На этом разговор заканчивается. В этот день. И продолжается в понедельник вечером. Пока же моё бурчание в стиле «тоже мне деньги…» игнорируется.
Вечер понедельника. Ответный удар.
Мачеха, утирая слёзы и шмыгая носом, выносит испорченное постельное бельё к стиральной машине. Хмурый отец врезает в дверь спальни замок. Только я веселюсь, стараясь не показывать это лицом. Ни к чему лишний раз раздражать родителей, да и больно улыбаться. Впрочем, Кирюшка, виновник переполоха, тоже не унывает. То к отцу подойдёт, то к матери. Ему, стервецу, тоже весело. День прошёл не зря.
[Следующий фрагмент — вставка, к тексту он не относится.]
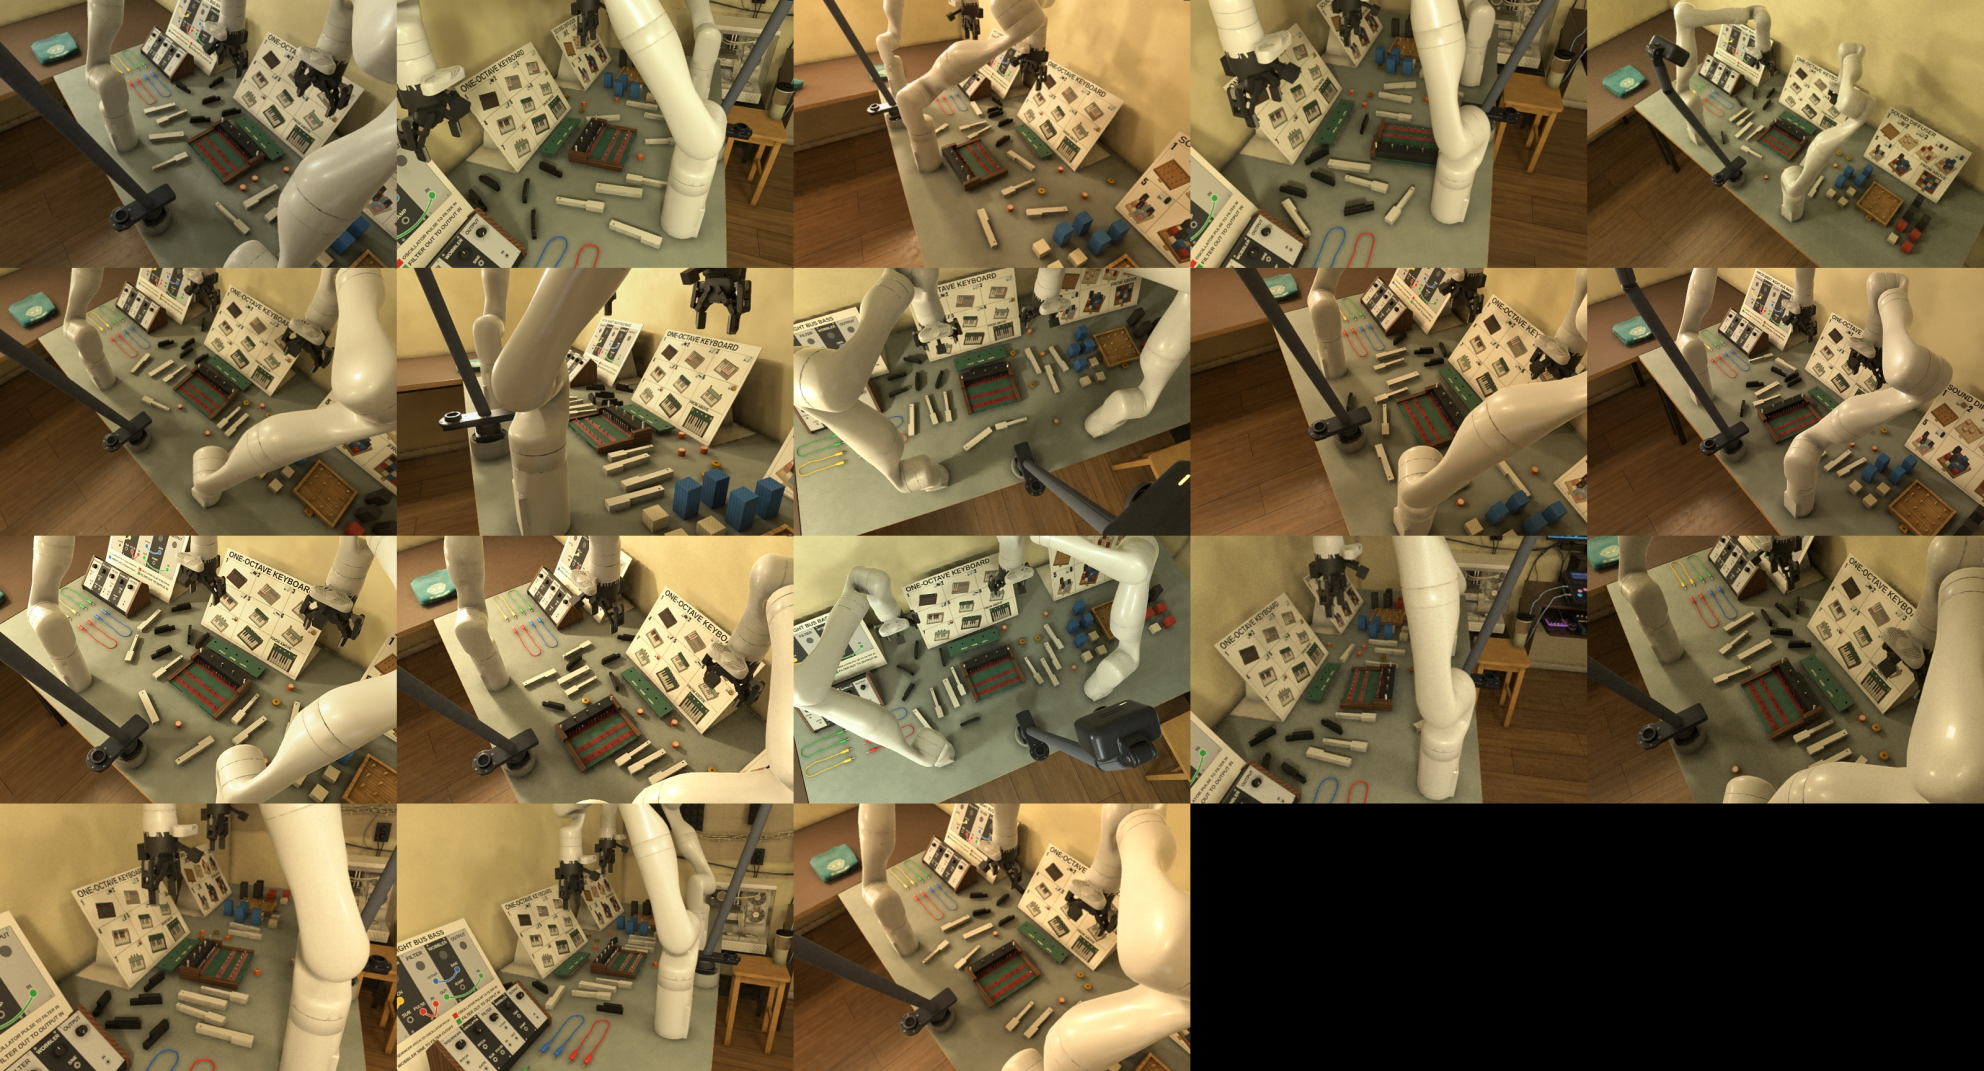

Приготовился загодя. Весь день обычным кухонным ножом вытачивал и подгонял деревяшку, утянутую вчера от отца. Детскими нетренированными руками получилось не сразу и несколько коряво, но главному условию он удовлетворяет. Какой критерий доминирует в оценке того или иного устройства? Очень простой: работает или нет. Выточенный мной клин работает отлично. Дверь держится, как прибитая.
Кирюшка, которого утром доставила бабушка, — быстро он из неё всю кровь выпил, — в это время вовсю шуровал в спальне родителей. Пацан давно лелеял хрустальную мечту добраться до будуара мамочки. О-о-о, там было, где разгуляться! Перед большим трюмо свободного места нет. Неровной батареей стоят, то есть стояли, столбики губной помады, по всей поверхности громоздились тюбики, баночки, скляночки с духами, кремами, лосьонами и прочими вещами, без которых женская жизнь и не жизнь вовсе.